Q: Can a caritapolis be constructed at the global level or is it only achievable at a local or national level?

Novak: Caritapolis can be constructed at the global level. Central to its development is the agreement upon universal human rights that respect the dignity of the individual person. If in fact the nations of the world ever come to a universal culture of respect for human rights, it will be a world that is much closer to respecting the dignity of the individual person, and at least in that way demonstrating solidarity among all peoples.

The forces of globalization -- political, economic and moral-cultural -- confront us with the need to think through an adequate human ecology.

What are the common habits that are practiced in free societies across the globe and that contribute to human flourishing? Many have not yet been fully imagined, and there is not even a catalogue of the ones we know, but I would offer four cardinal virtues of human ecology.

First, we must possess cultural humility, that is, an awareness that one needs the help of other cultures to see events and circumstances more clearly; for while no one culture possesses the truth completely, all of us stand under the judgment of the truth.

Second, we must have respect for the regulative idea of truth, for within this framework people respect one another's fairness in reasoning and judgment and may submit opposing judgments to the light of evidence.

Third, we must recognize the dignity of the human person, that each person is worthy of respect because he or she lives from the activities proper to God.

Fourth, we must uphold human solidarity, the special virtue of social charity that makes each individual aware of belonging to the whole human race, of being brother or sister to all, and of living in "communio" with all other humans in God.

These four pillars of caritapolis -- cultural humility, the regulative idea of truth, the dignity of the human person, and human solidarity -- guide both the global and the local community.

Q: What does it mean that culture is prior to economics in the caritapolis?

Novak: The dynamic force moving economies forward toward prosperity is the human mind, heart, and will; the Holy Father made precisely this point in "Centesimus Annus."

Economic success depends upon sound habits of initiative, risk taking, creative imagination, and a practical talent for turning dreams into realities. Culture develops these habits -- trustworthiness, courtesy, reliability and cooperativeness -- that are the marks of successful business activities, generating bonds of trust and loyalty among co-workers in the same firm, and between the firm and its suppliers, customers and pensioners.

Capitalism is not a set of neutral economic techniques oriented toward efficiency. Its practice implies certain moral and cultural attitudes, requirements and demands. Cultures that fail to develop the required habits cannot expect to eat broadly of capitalism's fruits.
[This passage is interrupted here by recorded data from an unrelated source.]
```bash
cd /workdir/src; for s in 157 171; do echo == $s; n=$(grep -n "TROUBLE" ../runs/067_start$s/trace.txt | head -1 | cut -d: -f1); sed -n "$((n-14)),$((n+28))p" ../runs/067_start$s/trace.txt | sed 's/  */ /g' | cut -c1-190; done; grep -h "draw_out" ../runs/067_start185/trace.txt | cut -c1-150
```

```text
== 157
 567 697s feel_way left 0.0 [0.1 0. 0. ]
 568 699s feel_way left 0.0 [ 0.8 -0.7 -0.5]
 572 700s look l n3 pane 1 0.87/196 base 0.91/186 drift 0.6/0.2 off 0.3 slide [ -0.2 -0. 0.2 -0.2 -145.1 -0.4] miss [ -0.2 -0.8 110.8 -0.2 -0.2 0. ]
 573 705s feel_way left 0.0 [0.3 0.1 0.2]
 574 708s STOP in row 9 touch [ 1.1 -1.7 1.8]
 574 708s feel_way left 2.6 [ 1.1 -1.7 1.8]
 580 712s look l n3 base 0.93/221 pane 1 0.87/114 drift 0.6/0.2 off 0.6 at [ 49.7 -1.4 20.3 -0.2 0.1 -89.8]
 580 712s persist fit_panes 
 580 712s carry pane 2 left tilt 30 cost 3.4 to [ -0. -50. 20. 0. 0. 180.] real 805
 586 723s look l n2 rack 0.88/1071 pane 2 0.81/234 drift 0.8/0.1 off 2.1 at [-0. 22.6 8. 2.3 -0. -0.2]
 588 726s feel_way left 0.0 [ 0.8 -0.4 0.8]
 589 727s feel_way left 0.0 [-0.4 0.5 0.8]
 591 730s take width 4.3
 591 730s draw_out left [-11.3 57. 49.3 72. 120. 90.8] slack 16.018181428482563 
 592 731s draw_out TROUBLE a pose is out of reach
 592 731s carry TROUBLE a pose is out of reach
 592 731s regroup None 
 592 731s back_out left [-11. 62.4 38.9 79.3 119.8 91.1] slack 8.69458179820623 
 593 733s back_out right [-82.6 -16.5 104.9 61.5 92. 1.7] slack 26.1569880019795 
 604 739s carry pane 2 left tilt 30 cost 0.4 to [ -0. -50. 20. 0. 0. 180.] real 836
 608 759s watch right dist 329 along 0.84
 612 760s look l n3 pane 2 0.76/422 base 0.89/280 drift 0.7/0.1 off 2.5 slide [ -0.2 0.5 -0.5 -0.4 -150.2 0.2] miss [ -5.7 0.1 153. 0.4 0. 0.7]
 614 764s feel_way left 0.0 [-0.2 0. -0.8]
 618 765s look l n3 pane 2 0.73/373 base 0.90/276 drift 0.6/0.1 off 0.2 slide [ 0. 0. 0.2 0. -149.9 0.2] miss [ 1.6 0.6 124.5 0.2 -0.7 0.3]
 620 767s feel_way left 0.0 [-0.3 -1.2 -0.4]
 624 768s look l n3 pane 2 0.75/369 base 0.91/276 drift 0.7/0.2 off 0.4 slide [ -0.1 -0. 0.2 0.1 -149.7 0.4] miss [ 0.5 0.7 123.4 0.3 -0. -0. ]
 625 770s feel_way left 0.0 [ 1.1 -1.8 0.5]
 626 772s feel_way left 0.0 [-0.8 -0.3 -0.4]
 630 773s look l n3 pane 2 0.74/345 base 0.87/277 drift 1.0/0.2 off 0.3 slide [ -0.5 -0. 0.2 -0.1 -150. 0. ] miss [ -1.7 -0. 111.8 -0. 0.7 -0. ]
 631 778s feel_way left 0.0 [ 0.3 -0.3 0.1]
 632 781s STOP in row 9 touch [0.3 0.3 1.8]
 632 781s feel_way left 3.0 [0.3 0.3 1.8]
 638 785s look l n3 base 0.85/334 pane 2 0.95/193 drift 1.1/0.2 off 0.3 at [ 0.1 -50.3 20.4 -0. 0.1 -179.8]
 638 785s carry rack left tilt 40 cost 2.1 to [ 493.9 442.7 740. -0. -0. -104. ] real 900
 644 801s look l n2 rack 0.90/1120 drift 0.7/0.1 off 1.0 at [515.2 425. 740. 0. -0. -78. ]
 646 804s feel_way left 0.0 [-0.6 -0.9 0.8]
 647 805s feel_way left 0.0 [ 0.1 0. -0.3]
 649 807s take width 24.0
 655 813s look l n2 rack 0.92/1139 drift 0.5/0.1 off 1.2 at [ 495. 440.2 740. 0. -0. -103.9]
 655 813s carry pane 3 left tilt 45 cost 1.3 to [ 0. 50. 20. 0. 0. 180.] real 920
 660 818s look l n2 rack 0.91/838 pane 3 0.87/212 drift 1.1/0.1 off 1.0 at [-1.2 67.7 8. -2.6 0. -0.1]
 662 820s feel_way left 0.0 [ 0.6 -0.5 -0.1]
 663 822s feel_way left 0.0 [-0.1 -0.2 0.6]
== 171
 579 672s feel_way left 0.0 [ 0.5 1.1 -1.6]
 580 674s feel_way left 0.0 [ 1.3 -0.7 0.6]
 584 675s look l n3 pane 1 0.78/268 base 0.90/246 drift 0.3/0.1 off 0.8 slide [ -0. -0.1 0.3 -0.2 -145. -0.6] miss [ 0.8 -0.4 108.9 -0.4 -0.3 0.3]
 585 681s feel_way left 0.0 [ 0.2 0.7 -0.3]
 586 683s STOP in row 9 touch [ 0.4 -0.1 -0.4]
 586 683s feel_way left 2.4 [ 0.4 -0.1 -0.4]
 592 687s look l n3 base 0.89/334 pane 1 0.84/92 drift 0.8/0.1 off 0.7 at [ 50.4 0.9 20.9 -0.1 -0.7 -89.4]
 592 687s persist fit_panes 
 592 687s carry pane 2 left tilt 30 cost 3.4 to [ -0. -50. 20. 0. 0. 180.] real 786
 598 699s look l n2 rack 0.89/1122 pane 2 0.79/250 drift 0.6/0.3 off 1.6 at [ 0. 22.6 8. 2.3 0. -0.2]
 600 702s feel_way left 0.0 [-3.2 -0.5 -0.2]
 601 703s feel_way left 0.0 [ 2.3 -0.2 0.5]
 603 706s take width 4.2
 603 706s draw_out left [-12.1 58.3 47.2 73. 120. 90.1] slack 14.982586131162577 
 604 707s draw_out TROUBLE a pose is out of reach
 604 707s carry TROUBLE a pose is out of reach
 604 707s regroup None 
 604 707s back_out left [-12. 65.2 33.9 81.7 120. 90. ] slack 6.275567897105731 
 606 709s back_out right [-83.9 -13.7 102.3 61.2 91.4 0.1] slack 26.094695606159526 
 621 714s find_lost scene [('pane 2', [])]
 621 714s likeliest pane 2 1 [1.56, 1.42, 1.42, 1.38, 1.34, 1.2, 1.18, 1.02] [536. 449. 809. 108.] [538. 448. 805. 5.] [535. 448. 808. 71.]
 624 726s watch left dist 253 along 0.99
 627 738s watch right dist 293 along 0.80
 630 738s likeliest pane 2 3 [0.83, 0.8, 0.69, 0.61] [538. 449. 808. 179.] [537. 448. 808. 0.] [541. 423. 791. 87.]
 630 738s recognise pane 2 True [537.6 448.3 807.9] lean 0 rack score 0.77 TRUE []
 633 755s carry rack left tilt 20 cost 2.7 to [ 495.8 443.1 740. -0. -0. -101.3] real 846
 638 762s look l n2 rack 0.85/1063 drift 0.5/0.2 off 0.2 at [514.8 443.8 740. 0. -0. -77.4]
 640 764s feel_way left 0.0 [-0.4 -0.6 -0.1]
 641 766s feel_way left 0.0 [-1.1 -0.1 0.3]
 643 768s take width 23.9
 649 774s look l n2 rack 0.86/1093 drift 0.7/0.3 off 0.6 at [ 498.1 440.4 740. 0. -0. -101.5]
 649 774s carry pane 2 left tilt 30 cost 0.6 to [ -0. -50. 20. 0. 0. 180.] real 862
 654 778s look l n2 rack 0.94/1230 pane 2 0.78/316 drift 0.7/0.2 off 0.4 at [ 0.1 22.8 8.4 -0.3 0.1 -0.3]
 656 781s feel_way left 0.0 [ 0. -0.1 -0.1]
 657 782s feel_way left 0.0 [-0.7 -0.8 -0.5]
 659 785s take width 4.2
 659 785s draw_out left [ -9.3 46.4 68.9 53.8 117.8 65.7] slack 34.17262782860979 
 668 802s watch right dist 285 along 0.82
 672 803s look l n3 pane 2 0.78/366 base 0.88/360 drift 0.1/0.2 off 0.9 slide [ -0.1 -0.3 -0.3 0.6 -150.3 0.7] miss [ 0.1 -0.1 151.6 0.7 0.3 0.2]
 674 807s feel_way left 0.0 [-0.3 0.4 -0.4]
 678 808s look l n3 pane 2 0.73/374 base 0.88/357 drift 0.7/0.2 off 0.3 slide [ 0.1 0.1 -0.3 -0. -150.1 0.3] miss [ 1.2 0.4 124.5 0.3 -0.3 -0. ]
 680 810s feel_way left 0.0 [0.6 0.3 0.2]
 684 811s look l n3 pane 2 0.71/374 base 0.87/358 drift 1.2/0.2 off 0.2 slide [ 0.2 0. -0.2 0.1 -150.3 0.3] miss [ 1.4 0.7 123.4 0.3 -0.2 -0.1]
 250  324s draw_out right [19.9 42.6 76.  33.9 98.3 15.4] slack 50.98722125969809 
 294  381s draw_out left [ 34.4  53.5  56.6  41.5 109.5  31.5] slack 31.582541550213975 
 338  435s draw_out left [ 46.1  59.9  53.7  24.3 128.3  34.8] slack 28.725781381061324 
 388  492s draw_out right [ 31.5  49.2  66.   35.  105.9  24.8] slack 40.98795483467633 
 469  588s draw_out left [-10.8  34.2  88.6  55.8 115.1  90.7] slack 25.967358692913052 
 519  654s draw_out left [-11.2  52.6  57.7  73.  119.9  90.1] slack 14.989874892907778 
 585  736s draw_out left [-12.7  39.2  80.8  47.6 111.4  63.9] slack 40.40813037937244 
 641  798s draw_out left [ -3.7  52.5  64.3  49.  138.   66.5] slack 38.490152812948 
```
Economic prosperity, especially in the developing world, depends on the subjective commitment of millions of individuals to a new way of life: They must look around, see what needs to be done, and take the initiative to do it themselves; they must work, invest, take risks, solve day-to-day difficulties, and bring new realities into being. That is, they must practice economic creativity.

The concepts of self-government and human freedom, inherent in a healthy culture, develop in us the moral character to act well in the economic sphere of society.

Q: Do the ideals of caritapolis have precedent in the Catholic theological and social tradition?

Novak: Yes, they do. Let us take social justice as an example. When Leo XIII described in "Rerum Novarum" the tumultuous changes then churning through the formerly agrarian and feudal world of pre-modern Europe, he saw the need for a new sort of virtue -- a reliable habit of soul -- among Christian peoples. He wavered between calling it justice or charity, social justice or social charity.

By the time of "Centesimus Annus," 100 years later, John Paul II had brought that nascent intuition into focus in the one term "solidarity." What is meant by solidarity, then, is the special virtue of social charity that makes each individual aware of belonging to the whole human race, of being brother or sister to all others, of living in communion with all other humans in God.